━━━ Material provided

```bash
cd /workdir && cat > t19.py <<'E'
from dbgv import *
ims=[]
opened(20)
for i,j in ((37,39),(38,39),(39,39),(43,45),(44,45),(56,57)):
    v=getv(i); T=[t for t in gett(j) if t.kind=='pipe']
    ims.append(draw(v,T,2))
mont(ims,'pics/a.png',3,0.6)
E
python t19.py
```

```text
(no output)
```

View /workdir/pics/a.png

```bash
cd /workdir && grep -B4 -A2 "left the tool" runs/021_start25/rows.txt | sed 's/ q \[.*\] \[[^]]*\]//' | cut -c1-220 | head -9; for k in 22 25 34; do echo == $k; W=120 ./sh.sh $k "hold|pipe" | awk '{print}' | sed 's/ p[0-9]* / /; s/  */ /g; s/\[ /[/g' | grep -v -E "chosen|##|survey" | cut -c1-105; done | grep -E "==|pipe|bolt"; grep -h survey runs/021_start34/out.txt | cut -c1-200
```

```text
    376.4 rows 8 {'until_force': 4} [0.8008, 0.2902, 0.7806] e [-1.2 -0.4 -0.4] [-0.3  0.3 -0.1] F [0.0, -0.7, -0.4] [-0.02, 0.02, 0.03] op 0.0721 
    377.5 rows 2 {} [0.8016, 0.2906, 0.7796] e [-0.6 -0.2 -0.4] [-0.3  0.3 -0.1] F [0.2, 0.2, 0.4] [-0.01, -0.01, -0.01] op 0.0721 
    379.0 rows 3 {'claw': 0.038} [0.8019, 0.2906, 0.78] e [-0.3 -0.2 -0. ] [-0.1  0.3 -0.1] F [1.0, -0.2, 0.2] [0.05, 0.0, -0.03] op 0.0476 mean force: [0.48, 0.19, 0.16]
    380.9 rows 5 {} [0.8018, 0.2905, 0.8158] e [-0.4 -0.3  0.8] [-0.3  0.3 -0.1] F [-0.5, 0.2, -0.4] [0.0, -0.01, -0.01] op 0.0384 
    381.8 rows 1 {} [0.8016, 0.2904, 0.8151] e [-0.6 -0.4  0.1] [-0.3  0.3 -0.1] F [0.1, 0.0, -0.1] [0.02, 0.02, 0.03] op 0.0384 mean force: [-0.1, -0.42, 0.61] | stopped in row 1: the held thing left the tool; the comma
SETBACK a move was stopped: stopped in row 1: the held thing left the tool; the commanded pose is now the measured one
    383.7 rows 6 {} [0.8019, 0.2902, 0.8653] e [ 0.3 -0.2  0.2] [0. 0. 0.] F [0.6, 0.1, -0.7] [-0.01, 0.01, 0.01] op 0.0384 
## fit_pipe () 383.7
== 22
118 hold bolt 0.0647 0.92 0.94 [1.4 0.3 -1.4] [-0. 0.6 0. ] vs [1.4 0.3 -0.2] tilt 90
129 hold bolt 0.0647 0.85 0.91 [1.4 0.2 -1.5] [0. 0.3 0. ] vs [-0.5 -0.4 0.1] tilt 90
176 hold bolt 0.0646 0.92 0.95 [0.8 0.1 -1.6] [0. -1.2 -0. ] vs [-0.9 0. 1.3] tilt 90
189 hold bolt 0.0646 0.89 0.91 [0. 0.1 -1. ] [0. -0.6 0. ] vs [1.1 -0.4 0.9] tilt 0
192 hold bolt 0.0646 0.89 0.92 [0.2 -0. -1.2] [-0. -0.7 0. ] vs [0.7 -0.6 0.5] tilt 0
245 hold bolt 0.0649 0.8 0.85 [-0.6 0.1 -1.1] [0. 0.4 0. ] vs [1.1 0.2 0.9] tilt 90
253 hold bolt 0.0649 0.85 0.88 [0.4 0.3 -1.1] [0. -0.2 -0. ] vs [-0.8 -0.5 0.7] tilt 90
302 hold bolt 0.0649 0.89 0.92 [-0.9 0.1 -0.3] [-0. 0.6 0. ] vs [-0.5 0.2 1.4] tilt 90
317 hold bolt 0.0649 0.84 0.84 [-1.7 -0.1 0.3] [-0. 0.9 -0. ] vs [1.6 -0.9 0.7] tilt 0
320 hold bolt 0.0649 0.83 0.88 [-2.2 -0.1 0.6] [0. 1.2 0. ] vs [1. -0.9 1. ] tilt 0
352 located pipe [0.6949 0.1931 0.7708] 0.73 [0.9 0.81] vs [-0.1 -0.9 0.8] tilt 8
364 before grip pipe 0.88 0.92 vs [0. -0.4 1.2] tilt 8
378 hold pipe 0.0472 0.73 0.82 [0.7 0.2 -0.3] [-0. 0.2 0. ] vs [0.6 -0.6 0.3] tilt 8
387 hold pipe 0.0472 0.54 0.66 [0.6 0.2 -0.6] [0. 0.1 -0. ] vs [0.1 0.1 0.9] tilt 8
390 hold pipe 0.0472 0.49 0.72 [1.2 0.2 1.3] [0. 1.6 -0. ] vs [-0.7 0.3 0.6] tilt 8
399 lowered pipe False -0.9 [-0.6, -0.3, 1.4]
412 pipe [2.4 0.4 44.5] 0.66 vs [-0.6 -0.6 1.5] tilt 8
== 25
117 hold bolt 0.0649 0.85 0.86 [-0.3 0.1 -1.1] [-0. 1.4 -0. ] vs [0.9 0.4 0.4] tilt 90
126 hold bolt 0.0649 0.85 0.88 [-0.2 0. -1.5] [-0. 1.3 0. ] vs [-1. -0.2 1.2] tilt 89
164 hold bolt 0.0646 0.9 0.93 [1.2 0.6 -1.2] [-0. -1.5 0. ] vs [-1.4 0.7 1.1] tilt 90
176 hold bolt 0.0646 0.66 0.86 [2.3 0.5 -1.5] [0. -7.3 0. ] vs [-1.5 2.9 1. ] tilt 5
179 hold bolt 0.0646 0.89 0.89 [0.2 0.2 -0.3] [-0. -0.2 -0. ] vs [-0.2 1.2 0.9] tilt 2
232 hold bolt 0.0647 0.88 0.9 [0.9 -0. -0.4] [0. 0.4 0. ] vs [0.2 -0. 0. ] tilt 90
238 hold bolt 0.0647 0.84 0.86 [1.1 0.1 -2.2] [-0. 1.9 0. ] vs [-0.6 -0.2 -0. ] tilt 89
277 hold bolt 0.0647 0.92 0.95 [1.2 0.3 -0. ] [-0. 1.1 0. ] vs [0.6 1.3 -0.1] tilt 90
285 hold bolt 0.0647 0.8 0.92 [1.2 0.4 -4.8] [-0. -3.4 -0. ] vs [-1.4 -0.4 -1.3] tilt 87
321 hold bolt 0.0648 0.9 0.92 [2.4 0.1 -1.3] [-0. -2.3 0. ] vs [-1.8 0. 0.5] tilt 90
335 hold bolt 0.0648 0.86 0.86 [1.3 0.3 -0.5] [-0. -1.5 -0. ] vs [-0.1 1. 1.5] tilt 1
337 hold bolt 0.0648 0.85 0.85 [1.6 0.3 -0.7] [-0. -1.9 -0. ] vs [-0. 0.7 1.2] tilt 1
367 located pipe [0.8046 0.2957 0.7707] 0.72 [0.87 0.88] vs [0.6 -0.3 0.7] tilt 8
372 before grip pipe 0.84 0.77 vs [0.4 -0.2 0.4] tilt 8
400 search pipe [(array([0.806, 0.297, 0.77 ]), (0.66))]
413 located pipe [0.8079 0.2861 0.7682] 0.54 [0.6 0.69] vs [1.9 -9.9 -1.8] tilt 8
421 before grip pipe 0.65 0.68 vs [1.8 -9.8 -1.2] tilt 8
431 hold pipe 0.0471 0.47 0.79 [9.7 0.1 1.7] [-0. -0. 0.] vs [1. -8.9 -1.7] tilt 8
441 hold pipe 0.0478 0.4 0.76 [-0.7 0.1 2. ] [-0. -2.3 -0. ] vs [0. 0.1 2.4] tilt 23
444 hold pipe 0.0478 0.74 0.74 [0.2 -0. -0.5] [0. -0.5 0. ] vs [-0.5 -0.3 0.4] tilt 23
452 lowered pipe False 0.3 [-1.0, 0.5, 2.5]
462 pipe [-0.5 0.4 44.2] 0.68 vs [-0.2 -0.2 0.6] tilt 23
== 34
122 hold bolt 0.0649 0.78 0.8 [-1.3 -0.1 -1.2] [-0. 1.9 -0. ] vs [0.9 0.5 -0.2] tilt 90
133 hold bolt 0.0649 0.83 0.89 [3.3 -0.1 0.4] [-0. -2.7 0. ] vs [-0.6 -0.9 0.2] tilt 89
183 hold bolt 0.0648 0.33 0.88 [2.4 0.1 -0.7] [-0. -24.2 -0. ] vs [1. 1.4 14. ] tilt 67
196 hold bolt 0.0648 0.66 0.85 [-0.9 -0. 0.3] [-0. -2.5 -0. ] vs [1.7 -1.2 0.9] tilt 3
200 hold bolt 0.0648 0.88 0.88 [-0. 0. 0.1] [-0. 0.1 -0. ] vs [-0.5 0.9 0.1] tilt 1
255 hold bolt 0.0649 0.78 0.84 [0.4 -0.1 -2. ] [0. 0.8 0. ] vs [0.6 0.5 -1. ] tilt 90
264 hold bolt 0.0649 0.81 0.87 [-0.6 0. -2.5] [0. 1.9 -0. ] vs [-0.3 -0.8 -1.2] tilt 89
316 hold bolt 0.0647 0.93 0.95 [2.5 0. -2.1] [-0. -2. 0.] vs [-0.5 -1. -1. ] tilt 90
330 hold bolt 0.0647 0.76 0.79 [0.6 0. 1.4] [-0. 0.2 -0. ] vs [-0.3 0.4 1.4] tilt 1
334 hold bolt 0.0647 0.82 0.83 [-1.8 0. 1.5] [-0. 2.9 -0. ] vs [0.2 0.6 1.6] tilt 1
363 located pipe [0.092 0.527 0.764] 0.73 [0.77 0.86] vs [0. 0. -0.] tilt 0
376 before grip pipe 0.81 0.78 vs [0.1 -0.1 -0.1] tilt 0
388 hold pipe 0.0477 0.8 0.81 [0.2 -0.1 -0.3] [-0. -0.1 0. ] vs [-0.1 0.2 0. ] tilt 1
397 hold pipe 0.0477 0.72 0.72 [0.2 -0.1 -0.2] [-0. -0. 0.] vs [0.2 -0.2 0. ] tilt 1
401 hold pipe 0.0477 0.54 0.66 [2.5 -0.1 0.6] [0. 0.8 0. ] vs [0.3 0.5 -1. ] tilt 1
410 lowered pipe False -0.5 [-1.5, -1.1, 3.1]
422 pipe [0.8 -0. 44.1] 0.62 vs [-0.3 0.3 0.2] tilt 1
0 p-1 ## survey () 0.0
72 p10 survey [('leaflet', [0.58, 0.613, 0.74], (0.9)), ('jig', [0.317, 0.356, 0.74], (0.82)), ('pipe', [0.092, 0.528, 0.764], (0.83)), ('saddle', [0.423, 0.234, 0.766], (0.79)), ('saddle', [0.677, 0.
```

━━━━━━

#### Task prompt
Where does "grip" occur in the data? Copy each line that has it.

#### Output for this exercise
364 before grip pipe 0.88 0.92 vs [0. -0.4 1.2] tilt 8
372 before grip pipe 0.84 0.77 vs [0.4 -0.2 0.4] tilt 8
421 before grip pipe 0.65 0.68 vs [1.8 -9.8 -1.2] tilt 8
376 before grip pipe 0.81 0.78 vs [0.1 -0.1 -0.1] tilt 0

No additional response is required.